THANK YOU ALL OF YOU
Okay so was that all of your unbiased oppinions? because I am not out to just be told I am right, I want to handle things right. I was thinking of all you said Wesse, and perhaps my H felt like your H was making you feel. He needed to feel heard. I thought I did good on the active listening and discussing solutions etc. But he seems to have a "need" to be heard going on and on.
My counselor pointed out a that my H seems to think all his wants are his needs. So I think in this situation we need to some how come to an agreement or compromise so he can feel heard and I dont have to feel frustrated listening to the lengthy complaining. Or, does it mean I dont care because I dont want to hear it for so long??? hmmmm.

Yes Rich, I know, thats why I have such a hard time staying off the focuss of his drinking because I know how it indirectly affects so much. It changes him even when he is sober. He is not certain kind of drunk, like many are mean or lovable or happy or sad, he is what ever his mood is and extremely exagerated. however once he starts putting it into his system it affects his brain and thinking for quite some time. Its not the same as a healthy person who is just altered when they are inebriated.

Rayanne, I would love to just leave but it wasnt like he was mad at me, he was very frustrated with our kids conduct and behavior. He was telling me this morning that he felt our kids are going to play a major factor in ruining our marriage and causing us to get a divorce. Okay that just really annoyed me big time! but I kept my mouth shut because I didnt want to argue, but I personally feel thats just shifting the blame!!! taking the focus off of his own actions that are a major factor in causeing us problems.

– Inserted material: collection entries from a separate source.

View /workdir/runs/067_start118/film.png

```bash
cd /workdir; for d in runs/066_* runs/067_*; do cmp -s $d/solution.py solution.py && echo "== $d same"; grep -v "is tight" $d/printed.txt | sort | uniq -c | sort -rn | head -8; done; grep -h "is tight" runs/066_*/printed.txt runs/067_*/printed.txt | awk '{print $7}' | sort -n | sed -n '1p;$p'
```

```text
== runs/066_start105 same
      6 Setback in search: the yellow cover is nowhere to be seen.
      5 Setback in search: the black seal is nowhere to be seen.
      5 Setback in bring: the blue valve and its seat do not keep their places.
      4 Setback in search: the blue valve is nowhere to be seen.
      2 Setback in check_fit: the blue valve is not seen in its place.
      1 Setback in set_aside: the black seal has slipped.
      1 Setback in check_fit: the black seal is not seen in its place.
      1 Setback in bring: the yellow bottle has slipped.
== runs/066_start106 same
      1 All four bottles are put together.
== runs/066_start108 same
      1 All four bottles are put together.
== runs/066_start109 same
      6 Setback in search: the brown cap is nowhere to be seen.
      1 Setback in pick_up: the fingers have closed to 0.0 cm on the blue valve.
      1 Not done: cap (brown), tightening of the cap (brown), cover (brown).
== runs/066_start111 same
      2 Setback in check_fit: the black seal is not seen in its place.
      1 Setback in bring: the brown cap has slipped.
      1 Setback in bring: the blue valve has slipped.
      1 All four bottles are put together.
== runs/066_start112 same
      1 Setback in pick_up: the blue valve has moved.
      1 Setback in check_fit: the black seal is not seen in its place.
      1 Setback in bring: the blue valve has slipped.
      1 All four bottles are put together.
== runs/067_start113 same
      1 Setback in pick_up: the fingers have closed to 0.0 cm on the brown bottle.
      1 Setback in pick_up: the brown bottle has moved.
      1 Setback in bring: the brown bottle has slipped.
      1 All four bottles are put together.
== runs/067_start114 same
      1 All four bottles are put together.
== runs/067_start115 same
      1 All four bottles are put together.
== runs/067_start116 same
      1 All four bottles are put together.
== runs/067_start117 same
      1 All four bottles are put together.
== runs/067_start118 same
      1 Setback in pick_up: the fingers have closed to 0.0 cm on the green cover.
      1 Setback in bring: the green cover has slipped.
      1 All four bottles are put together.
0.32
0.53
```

This is what happend today. I think I messed up.
We were laying together hugging and cuddling on the couch and listening to music while the kids were playing in the back yard. So it was nice and peaceful and just quite an enjoyable time. He then told me he loved me. and I said I love you too. He said you do love me? I said yes. He said are you in love with me? (grrrr) I said yes. He said how do you know? I went BLANK!!! I said I dont know. (great answer) He said well how do you know you love me? I said I dont know what to tell you I dont know how to explain that. He said you just open your heart and speak of whats inside. GREAT!!! I started thinking up ways of how people know they are in love with each other to say those things, but I had to keep stopping myself because they clearly didnt fit. I said I just dont know how. He said okay then go ahead and give me your logical answer I know you have that in there. I said okay well Love is a choice, I choose to love you and I show that by all I do for you in fullfilling your needs and taking care of you. He said oh (not very enthusiastically) well whats in your heart? (grrrrr) well to end this maddening talk it turned into a ticklefest and then he said he had to go to the hardware store. So shoot I dont know what to do or say at this point. I dont want to go back to the love/in love BS conversations! sorry I know that sounds cold but I had months of that and I dont want to go back to the constant "do you love me yet" questions and all that pressure. I just always say I love you too. and since I found out it means so much to him to hear it from me with out him having to say it first I having been saying it on my own. Now I am feeling kinda of stuck and trapped!
Like dug myself into a hole.

I read Helens post today on my Detaching with love vs controlling thread. Oh my Gosh, dont even know what to say, I understand her and I am just starting to feel at such a loss now, I have been posting away for months and now I just feel like a very confused newcommer in away. There is so much I know and have learned but my feelings are so seperate.


okay done rambling!
thanks again, Wesse, Rayanne, and Rich.